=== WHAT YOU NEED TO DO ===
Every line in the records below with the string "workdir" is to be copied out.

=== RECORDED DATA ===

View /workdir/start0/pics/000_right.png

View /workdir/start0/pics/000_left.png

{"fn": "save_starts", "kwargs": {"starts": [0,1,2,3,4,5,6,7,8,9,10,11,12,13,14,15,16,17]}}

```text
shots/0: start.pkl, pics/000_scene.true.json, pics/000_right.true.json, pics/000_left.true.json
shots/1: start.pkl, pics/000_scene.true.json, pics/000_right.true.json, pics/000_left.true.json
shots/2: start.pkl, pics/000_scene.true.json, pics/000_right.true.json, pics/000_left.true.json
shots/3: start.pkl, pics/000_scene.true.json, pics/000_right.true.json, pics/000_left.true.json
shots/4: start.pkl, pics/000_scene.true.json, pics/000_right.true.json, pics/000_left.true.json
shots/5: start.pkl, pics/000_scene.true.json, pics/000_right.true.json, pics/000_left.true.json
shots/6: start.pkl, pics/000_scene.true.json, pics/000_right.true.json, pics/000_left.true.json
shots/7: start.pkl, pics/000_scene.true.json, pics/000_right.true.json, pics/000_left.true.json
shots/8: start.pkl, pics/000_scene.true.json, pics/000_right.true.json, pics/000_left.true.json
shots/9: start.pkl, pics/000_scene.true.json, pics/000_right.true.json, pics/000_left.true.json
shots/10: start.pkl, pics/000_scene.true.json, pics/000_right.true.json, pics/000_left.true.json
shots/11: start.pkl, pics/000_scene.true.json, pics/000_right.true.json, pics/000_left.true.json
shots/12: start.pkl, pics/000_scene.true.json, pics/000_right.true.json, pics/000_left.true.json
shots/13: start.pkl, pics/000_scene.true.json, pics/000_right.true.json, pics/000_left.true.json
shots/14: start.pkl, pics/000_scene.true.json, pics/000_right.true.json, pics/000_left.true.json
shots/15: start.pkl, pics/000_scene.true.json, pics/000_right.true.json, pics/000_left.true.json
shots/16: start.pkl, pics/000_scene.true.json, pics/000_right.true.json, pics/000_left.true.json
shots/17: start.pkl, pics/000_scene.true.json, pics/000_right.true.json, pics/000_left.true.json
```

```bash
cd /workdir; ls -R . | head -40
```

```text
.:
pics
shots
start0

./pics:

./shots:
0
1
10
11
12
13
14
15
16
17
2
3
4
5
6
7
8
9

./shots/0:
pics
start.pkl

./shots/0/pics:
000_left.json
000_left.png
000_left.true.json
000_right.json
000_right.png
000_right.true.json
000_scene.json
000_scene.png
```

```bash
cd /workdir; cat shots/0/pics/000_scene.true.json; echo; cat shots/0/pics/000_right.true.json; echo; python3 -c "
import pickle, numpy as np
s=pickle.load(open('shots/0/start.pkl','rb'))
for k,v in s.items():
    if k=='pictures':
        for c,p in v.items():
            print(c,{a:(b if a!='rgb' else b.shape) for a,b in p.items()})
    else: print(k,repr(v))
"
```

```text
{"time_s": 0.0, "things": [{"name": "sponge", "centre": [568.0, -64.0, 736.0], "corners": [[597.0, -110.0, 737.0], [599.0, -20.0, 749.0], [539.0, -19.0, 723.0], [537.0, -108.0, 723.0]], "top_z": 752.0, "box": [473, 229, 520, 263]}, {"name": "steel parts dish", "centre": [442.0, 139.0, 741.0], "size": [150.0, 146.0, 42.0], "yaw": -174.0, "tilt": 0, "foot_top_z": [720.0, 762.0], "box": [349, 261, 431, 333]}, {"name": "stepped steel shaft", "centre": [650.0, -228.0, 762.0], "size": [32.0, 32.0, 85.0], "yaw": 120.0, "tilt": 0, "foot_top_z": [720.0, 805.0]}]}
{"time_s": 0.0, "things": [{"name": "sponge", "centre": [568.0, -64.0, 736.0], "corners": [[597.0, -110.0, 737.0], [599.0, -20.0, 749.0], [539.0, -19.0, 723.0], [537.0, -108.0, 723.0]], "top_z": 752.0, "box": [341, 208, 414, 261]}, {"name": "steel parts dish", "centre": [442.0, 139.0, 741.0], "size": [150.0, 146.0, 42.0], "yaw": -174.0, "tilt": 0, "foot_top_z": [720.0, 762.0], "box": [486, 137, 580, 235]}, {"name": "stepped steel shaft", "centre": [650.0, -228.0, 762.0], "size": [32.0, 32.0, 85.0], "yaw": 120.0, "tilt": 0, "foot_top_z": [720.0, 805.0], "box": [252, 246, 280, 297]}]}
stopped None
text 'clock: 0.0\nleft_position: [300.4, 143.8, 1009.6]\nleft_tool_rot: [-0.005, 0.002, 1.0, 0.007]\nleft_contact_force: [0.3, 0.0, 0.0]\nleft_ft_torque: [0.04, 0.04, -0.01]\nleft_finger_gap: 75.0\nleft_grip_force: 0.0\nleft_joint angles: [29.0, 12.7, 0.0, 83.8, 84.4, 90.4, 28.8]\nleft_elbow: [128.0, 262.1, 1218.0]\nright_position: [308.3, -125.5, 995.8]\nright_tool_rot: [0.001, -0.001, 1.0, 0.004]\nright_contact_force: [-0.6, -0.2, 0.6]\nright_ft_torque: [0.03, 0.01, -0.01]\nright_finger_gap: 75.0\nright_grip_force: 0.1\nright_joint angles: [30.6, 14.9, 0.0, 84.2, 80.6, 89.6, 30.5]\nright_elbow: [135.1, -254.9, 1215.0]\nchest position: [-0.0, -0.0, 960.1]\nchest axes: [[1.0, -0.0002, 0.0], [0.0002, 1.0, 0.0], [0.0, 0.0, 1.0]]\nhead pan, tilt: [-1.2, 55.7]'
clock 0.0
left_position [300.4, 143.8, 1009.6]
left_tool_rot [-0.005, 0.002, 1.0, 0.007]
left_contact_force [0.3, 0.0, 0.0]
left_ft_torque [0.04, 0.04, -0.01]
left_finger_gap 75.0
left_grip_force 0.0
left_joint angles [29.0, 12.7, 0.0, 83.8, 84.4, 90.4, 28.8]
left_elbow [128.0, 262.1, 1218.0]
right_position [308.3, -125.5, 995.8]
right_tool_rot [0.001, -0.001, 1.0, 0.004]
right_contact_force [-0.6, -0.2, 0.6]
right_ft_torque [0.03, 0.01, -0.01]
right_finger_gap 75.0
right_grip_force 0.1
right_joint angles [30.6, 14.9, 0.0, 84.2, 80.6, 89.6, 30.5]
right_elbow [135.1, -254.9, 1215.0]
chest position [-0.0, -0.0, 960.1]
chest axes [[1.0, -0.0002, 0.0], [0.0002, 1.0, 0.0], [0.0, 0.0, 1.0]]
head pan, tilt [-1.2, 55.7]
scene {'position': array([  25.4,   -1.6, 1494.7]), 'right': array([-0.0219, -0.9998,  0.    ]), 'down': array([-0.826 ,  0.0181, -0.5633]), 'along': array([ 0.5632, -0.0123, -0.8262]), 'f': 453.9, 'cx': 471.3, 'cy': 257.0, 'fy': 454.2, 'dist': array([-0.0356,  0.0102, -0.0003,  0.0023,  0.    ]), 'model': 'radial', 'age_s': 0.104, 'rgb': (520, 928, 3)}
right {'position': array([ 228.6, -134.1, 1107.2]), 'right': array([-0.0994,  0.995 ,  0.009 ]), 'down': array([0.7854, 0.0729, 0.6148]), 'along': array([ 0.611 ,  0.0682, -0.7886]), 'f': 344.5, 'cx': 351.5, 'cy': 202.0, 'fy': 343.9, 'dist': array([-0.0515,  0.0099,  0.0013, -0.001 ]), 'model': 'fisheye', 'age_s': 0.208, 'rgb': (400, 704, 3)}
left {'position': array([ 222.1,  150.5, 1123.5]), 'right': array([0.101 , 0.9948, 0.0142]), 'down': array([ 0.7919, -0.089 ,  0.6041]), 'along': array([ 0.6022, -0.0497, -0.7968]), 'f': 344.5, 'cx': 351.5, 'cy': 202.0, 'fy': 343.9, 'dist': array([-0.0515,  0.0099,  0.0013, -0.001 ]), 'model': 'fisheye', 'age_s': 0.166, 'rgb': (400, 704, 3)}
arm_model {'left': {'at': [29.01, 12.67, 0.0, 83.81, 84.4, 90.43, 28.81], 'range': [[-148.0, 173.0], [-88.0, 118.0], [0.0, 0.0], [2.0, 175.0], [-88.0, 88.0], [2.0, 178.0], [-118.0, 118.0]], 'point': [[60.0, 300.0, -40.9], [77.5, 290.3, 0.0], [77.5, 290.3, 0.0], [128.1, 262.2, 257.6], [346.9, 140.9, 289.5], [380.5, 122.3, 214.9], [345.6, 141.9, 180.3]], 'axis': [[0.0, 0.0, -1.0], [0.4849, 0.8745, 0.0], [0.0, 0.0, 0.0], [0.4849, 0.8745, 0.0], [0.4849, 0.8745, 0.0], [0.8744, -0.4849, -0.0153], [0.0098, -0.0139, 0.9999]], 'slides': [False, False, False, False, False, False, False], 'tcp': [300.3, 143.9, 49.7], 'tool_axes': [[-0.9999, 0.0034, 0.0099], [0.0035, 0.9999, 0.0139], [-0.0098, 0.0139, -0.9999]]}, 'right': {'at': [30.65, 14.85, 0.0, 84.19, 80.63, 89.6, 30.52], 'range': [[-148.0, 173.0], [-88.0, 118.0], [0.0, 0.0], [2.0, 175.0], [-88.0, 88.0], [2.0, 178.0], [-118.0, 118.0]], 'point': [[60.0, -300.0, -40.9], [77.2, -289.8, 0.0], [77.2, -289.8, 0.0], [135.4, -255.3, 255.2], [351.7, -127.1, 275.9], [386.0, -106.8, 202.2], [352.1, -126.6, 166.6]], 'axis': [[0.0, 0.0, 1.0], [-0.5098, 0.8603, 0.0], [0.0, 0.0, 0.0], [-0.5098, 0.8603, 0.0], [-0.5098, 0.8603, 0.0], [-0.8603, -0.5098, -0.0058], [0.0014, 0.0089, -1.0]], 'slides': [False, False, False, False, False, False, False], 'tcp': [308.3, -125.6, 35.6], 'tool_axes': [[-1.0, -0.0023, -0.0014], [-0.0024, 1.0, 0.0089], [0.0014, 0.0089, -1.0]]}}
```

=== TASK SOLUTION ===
View /workdir/start0/pics/000_right.png
View /workdir/start0/pics/000_left.png
cd /workdir; ls -R . | head -40
cd /workdir; cat shots/0/pics/000_scene.true.json; echo; cat shots/0/pics/000_right.true.json; echo; python3 -c "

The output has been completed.